Commercial real estate valuation presents a unique challenge compared to residential real estate. Not only is it difficult to value, but there are also several methods professionals use to determine commercial property value. An accurate property value is crucial for identifying overlooked deals and avoiding overpriced investments. In this article, we will explore the different factors affecting commercial property value and provide you with six ways to determine the value of commercial real estate.
Why Commercial Real Estate Valuation Matters
Determining the fair market value of commercial property is essential for both investors and lenders. For investors, commercial property value helps determine the purchase price of real estate, evaluate potential value-add opportunities, and assess its fit in a real estate portfolio. Lenders, on the other hand, use property valuation to determine the borrower's down payment, mortgage length, and other loan terms and conditions.
Factors Affecting the Value of Commercial Property
The value of a commercial property is determined by four essential factors: desire, utility, scarcity, and effective purchasing power. These factors must complement each other for a property to have value. For example, a type of commercial property may be scarce, but if it doesn't fulfill the buyer's needs, it will have minimum value.
6 Ways to Determine Value of Commercial Real Estate
Compared to residential properties, valuing commercial real estate can be more complex. Here are six methods commonly used to determine the value of commercial property:
1. Sales Comparison Approach
Also known as "pulling comps" or the "market approach," the sales comparison approach relies on recent sales of similar properties in the same market or submarket.
2. Cost Approach
The cost approach is used for special use properties or when sales comparables are difficult to find. It determines the value by considering the cost of building the property from the ground up, including the land's value, materials, and construction costs.
3. Income Capitalization Approach
The income capitalization method uses the net operating income (NOI) a property generates to determine its value. It compares the property's income to similar properties in the market.
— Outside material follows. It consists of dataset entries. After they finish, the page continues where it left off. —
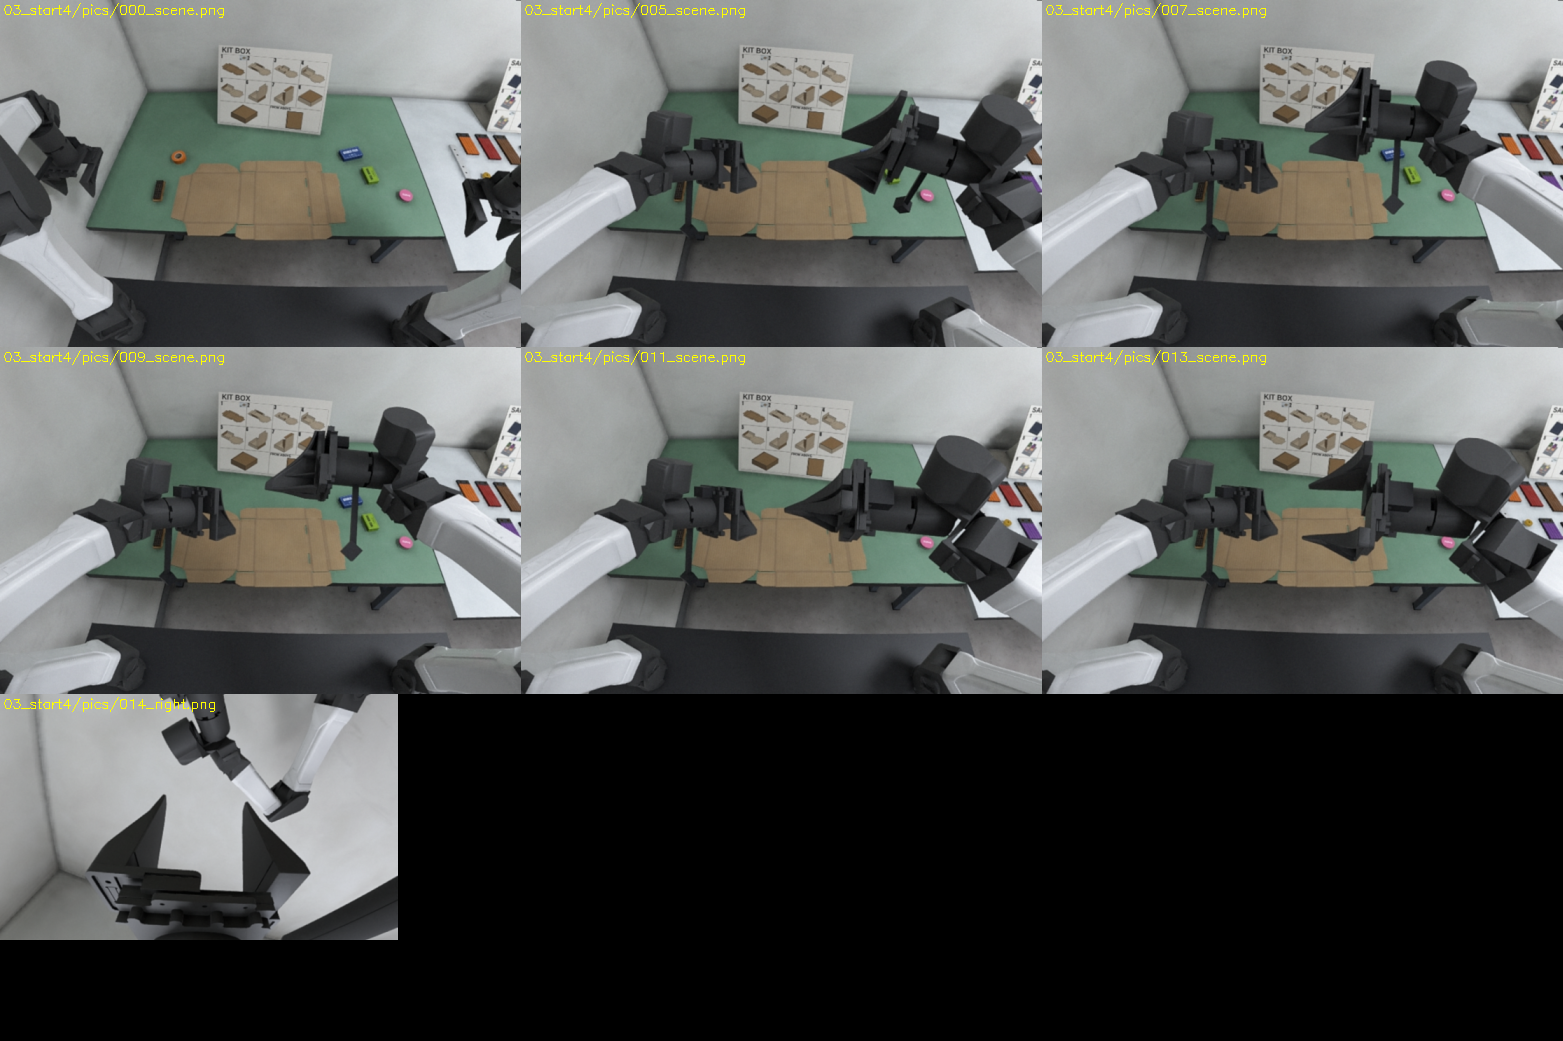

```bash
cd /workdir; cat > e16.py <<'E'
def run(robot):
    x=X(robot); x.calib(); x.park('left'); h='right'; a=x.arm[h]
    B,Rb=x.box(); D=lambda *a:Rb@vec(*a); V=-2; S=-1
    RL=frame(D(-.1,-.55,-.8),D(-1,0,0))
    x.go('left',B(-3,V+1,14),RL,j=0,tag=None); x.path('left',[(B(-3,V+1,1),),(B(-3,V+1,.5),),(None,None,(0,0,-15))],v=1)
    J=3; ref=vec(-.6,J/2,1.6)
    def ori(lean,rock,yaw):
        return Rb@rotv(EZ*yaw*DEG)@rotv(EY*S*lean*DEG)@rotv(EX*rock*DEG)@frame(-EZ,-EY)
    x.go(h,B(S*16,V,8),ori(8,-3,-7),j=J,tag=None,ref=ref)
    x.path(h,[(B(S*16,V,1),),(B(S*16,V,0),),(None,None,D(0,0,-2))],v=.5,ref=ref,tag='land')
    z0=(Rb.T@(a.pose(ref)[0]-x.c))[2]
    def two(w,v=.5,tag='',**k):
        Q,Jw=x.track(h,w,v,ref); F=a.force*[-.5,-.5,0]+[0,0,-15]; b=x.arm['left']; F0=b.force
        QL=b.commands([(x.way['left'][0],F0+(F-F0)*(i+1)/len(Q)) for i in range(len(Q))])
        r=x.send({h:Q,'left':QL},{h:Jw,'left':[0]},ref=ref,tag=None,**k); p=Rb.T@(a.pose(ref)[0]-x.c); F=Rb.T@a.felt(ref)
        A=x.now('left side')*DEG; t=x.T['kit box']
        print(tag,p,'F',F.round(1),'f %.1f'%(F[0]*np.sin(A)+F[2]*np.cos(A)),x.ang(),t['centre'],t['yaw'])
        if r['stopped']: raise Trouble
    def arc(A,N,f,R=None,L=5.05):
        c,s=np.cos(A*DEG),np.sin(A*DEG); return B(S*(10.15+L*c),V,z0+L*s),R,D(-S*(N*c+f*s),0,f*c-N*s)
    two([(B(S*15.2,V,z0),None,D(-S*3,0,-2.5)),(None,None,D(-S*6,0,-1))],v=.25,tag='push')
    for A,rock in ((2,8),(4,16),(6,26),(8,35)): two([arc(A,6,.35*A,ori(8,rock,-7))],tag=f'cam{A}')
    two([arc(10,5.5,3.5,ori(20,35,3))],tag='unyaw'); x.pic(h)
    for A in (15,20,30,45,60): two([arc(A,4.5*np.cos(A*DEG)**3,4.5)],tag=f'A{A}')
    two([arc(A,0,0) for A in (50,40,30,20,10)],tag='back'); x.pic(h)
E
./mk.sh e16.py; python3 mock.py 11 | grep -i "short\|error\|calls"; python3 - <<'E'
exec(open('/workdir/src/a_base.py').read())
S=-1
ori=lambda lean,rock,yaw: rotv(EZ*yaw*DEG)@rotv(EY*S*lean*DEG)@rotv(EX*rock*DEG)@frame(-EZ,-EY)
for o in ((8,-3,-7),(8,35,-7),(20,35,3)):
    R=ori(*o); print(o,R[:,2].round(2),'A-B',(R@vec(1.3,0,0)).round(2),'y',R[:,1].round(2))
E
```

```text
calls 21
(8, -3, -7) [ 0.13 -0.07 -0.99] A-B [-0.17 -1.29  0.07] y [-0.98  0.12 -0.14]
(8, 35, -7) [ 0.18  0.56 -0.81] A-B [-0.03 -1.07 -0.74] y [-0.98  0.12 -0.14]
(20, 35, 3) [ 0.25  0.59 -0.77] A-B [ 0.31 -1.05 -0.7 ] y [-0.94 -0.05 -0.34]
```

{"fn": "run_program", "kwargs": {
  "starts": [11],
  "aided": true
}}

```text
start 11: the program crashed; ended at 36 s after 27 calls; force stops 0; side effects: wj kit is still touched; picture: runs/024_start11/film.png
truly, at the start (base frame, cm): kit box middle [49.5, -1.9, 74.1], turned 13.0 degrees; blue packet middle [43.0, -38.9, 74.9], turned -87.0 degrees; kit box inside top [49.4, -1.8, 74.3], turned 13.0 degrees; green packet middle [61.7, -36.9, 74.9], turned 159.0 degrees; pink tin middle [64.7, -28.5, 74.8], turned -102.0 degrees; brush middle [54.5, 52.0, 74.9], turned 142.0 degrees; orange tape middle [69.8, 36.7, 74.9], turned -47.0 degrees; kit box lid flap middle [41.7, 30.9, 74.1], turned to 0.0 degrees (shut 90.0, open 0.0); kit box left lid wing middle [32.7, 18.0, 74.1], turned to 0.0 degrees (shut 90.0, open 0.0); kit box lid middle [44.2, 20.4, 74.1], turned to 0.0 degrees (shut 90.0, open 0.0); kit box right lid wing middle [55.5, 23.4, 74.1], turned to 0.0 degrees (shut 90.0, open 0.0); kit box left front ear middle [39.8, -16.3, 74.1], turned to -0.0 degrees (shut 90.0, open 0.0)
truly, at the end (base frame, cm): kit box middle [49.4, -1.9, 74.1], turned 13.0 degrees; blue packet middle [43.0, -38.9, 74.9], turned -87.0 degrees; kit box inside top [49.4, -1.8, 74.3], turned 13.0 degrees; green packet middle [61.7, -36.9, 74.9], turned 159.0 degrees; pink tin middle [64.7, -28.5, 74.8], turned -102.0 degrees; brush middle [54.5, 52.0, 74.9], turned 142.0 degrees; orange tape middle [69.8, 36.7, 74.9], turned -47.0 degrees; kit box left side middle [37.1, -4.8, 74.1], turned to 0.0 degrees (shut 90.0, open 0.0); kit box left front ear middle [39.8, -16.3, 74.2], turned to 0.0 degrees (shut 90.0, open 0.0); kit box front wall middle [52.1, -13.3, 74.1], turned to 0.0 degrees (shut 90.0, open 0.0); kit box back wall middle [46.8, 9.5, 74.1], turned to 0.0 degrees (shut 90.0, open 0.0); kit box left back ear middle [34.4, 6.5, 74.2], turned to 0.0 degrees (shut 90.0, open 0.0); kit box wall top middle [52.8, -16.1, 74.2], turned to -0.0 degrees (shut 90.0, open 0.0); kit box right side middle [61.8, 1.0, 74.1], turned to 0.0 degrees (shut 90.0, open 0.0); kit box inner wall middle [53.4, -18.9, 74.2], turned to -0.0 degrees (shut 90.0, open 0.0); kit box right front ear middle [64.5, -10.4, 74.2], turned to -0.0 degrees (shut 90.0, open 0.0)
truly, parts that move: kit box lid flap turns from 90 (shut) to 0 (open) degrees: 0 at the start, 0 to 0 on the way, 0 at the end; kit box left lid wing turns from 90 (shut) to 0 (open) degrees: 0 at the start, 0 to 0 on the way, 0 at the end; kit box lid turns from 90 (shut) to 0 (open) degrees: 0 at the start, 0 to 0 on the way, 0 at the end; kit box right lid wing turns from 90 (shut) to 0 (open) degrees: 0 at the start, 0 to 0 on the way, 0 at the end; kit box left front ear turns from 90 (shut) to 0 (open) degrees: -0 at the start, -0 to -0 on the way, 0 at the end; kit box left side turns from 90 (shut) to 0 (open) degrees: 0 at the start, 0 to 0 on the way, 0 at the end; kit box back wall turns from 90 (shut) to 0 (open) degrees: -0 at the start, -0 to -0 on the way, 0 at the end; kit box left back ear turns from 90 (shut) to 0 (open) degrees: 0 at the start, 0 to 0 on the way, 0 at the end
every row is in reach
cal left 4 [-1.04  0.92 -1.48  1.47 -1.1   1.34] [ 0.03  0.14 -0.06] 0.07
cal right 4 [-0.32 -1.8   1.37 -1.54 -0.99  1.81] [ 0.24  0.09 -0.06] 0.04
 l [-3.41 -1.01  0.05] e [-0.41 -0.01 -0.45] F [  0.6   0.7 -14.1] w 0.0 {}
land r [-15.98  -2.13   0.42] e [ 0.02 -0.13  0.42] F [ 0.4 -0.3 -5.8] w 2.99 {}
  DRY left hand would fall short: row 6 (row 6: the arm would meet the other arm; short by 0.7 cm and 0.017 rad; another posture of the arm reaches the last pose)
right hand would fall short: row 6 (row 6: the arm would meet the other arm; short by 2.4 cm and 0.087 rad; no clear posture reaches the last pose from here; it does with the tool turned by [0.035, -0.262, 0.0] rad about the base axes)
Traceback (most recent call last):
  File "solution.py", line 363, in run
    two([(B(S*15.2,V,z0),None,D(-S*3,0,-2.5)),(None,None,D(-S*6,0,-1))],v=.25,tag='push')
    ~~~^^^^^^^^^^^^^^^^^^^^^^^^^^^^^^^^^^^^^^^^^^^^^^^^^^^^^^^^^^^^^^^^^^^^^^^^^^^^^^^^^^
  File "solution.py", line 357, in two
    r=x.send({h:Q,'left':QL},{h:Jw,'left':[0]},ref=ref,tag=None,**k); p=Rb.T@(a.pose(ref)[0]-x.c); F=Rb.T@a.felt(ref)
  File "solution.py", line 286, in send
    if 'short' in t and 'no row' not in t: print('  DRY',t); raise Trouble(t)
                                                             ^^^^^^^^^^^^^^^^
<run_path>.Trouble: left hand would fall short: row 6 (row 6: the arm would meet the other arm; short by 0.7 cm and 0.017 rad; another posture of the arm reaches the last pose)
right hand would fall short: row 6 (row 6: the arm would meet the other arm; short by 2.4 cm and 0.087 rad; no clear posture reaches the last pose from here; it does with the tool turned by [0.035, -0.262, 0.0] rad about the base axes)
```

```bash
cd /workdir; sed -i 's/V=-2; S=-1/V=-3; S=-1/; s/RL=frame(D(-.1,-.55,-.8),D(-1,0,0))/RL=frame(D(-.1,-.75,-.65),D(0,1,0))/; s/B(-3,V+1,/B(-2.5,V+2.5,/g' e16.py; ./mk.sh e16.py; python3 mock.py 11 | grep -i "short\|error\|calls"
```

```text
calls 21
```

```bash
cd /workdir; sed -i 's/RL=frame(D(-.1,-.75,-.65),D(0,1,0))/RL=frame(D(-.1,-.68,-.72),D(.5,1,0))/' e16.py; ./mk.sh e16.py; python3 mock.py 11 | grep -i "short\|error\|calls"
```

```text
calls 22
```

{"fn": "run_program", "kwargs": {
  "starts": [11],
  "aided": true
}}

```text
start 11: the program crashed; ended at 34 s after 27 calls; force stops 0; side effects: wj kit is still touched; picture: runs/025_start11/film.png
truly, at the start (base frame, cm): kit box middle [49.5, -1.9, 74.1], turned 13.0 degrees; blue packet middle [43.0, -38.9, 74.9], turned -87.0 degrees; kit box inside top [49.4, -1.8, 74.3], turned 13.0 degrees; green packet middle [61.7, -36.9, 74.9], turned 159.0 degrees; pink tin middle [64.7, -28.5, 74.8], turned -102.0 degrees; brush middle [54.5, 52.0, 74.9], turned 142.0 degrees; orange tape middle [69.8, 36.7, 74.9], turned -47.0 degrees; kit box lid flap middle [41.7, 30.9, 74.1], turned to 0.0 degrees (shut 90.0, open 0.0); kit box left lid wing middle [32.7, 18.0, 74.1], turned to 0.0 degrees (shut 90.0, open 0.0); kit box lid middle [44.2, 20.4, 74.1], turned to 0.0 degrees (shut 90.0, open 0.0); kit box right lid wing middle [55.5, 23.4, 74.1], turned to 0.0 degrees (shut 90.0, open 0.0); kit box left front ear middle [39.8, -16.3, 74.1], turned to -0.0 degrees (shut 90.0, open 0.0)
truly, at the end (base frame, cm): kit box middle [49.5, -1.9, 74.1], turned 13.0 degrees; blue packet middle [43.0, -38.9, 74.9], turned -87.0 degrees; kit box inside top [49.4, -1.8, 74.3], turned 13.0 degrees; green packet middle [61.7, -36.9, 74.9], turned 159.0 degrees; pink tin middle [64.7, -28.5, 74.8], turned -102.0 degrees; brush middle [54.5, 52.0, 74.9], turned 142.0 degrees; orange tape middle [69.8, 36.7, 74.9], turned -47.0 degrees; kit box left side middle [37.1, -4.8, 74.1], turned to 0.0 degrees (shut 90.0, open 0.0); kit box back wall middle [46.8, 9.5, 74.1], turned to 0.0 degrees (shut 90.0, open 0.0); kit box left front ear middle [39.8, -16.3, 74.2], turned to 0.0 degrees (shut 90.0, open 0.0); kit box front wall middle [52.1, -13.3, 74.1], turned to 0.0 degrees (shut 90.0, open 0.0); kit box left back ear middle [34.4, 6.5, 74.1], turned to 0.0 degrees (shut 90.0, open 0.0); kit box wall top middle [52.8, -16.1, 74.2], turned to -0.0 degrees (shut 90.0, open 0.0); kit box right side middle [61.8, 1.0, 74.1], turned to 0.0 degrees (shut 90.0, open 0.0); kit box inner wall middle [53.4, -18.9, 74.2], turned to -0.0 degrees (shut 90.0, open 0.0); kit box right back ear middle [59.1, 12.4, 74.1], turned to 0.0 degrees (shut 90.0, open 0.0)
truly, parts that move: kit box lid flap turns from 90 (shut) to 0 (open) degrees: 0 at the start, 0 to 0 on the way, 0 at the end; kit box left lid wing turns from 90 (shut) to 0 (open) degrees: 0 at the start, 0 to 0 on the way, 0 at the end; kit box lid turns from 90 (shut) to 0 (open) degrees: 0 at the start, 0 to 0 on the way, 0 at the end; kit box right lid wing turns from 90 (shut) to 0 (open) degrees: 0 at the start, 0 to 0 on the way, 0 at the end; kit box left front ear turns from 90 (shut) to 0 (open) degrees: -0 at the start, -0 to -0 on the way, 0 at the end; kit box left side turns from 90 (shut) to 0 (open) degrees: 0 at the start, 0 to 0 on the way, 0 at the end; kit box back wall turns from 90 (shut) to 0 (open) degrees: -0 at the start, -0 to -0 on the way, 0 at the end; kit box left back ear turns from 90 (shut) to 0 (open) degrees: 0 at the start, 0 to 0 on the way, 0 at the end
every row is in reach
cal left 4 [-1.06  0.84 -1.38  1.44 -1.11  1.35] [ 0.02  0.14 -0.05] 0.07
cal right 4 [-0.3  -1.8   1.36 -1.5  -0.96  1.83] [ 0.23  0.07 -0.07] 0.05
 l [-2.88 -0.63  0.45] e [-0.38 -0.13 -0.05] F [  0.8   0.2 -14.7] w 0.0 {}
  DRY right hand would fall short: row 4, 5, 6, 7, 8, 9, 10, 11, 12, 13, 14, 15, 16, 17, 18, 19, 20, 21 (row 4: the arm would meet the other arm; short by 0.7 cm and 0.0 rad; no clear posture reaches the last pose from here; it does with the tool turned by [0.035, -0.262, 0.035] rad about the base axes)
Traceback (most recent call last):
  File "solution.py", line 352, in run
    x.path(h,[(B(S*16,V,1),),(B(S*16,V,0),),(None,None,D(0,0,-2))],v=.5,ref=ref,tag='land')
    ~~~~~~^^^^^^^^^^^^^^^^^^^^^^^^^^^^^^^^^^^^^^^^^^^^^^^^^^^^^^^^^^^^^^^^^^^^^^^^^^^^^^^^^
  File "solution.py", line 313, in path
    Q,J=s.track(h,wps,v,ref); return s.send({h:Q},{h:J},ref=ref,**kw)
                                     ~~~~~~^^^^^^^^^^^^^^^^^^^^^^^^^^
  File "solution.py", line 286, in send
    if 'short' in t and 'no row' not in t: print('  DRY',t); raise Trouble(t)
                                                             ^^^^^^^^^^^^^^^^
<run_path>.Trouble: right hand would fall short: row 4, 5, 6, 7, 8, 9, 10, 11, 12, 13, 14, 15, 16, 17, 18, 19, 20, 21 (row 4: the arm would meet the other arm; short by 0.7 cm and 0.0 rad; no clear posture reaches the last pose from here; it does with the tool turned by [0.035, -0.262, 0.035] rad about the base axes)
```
4. Cost per Rentable Square Foot
This method subtracts the rentable square footage from the total square footage of a property and compares the cost per rentable square foot to the average lease cost. It helps project potential gross rental income.
5. Cost per Door
The cost per door method compares the value of one apartment building to another based on the number of units. It is a quick and easy way to compare properties.
6. Value per Gross Rent Multiplier
The gross rent multiplier (GRM) is a simple way to compare different properties. It is calculated by dividing the property purchase price by the gross annual rent. A lower GRM indicates more potential for a commercial property.
Essential CRE Valuation Terms
Before determining the value of a commercial property, it is important to understand some key terms:
- Price per square foot: Calculated by dividing the property asking price by the square footage, but it doesn't consider factors such as rental income or building condition.
- Net operating income (NOI): The property's annual income after subtracting operating expenses, excluding debt service.
- Cap rate: The annual net operating income (NOI) divided by the property value, used to forecast the potential rate of return.
- Debt service: Repayment of principal and interest on the mortgage used to purchase the property.
- Gross rent: The total income generated by a commercial property, including rent payments and other income streams.
- Value: The estimated worth or selling price of a property based on its income stream or other valuation methods.
Determining the value of commercial property is a blend of art and science. Experienced investors combine data with their business acumen to locate and value the best commercial real estate deals. By understanding the factors affecting value and using various valuation methods, you can make informed investment decisions.